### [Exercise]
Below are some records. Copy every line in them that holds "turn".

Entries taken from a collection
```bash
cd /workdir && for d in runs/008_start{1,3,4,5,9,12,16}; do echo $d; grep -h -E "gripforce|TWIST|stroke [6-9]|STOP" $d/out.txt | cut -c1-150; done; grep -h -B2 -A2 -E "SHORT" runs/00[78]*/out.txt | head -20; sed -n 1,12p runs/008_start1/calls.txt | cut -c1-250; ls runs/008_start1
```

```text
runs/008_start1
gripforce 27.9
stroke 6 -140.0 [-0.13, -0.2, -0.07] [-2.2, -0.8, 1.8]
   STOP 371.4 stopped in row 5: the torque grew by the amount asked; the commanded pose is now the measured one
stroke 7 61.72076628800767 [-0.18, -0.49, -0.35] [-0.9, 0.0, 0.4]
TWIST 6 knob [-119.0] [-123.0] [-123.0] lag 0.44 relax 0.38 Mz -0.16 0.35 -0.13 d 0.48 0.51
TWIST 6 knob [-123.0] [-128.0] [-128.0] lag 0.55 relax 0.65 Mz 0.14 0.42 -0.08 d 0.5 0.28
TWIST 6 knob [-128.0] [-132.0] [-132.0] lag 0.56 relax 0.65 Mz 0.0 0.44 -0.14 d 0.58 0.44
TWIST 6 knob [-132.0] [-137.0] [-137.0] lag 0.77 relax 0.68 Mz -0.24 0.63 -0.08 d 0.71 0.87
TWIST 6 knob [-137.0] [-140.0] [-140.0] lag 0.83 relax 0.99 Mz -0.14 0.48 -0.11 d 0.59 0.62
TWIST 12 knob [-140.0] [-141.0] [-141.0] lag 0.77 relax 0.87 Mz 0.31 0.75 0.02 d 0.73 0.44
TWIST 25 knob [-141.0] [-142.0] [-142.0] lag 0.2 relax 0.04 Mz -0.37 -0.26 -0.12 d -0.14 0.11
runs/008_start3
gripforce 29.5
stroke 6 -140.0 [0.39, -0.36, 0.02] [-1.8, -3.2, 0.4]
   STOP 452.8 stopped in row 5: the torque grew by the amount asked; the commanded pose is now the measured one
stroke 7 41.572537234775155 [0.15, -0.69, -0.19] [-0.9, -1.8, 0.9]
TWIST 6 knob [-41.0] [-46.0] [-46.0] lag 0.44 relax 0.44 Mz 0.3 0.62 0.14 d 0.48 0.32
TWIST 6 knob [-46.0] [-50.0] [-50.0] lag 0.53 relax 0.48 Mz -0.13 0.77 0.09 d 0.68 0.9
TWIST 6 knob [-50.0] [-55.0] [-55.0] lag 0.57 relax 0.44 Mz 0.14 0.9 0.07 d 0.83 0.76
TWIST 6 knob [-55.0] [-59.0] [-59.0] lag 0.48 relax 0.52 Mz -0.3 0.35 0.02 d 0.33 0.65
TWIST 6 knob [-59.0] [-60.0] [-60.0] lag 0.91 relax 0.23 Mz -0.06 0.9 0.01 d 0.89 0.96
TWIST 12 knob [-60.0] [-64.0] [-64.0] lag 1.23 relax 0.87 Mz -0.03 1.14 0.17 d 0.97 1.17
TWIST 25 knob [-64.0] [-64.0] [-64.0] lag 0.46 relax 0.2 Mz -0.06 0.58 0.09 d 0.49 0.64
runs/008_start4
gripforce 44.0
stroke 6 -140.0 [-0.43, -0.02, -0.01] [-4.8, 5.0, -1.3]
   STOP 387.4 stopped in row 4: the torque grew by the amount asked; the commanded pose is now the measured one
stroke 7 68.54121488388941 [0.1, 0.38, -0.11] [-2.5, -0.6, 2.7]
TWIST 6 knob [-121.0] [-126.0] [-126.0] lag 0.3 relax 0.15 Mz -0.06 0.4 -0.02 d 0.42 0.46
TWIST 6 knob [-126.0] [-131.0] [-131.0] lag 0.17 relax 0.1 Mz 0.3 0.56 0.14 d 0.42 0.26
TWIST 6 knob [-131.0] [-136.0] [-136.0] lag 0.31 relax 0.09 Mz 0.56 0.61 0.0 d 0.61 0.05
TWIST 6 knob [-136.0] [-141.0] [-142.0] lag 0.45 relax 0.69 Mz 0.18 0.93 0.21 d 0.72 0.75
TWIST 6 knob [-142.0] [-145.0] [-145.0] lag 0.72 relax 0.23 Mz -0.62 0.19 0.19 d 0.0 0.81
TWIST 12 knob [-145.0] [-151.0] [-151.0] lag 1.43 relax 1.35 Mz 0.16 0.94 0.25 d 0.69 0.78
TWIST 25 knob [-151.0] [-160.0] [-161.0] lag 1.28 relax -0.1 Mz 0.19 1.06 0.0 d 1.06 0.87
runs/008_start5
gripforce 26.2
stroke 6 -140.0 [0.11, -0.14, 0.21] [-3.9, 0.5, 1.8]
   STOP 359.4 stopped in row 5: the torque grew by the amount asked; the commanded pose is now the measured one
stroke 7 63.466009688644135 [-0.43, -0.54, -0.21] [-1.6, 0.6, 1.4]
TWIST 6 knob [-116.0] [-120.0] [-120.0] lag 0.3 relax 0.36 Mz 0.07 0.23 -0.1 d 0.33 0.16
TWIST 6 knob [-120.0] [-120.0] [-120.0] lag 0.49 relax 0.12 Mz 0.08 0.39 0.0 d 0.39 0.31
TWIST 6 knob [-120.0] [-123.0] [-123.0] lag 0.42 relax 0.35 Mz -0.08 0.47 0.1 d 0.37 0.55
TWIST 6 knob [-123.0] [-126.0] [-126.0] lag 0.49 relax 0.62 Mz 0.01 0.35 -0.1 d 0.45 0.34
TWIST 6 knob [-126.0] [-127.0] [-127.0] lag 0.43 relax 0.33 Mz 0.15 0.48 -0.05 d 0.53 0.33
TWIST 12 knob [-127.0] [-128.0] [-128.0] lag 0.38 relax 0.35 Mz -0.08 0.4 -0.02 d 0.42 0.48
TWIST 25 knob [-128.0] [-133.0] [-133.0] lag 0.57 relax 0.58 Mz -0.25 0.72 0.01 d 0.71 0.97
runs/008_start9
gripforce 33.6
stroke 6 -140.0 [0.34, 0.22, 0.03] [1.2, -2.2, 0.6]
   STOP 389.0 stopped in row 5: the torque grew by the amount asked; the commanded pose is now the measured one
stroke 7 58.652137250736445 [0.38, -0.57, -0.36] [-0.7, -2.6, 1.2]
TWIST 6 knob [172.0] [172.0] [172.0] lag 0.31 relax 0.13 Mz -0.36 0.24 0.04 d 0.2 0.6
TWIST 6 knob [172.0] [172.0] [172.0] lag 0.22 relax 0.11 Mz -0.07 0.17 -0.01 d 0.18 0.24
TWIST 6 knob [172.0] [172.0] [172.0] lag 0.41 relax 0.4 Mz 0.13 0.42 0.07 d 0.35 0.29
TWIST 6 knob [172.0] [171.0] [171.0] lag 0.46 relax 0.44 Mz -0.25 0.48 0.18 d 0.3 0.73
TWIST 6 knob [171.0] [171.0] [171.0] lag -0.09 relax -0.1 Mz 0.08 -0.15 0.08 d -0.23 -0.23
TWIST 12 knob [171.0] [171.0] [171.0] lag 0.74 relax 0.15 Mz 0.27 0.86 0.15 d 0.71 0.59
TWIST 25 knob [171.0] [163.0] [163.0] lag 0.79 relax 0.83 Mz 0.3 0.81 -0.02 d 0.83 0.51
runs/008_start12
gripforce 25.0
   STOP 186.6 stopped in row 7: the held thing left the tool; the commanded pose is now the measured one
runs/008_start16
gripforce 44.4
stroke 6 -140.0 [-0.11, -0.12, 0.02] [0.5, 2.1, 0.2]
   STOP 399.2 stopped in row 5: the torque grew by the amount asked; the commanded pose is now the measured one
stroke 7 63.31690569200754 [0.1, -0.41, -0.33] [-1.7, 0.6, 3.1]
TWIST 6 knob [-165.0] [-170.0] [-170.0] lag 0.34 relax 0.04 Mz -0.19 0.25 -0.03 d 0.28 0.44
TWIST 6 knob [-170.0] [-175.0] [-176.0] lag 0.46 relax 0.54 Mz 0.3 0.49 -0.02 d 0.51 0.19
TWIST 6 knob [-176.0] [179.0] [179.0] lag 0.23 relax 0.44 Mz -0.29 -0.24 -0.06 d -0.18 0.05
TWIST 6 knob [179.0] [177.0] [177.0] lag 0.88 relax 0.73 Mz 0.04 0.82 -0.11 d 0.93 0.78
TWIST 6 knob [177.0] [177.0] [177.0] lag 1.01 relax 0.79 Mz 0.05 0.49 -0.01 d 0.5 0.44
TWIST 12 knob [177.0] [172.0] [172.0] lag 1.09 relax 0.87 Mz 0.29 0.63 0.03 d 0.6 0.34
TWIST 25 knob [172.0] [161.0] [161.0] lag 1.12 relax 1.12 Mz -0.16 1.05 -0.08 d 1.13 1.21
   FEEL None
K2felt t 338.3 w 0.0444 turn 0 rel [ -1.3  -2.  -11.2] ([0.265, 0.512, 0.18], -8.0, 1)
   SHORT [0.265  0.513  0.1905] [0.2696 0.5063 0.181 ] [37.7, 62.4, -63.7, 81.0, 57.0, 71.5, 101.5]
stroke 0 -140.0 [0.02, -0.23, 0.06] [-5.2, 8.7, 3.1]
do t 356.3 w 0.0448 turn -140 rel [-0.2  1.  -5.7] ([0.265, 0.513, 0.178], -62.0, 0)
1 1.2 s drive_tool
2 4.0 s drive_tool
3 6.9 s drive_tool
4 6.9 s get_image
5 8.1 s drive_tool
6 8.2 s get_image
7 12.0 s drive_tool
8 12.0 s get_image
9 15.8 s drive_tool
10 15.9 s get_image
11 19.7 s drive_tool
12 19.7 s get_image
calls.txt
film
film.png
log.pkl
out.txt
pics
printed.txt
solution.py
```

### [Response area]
K2felt t 338.3 w 0.0444 turn 0 rel [ -1.3  -2.  -11.2] ([0.265, 0.512, 0.18], -8.0, 1)
do t 356.3 w 0.0448 turn -140 rel [-0.2  1.  -5.7] ([0.265, 0.513, 0.178], -62.0, 0)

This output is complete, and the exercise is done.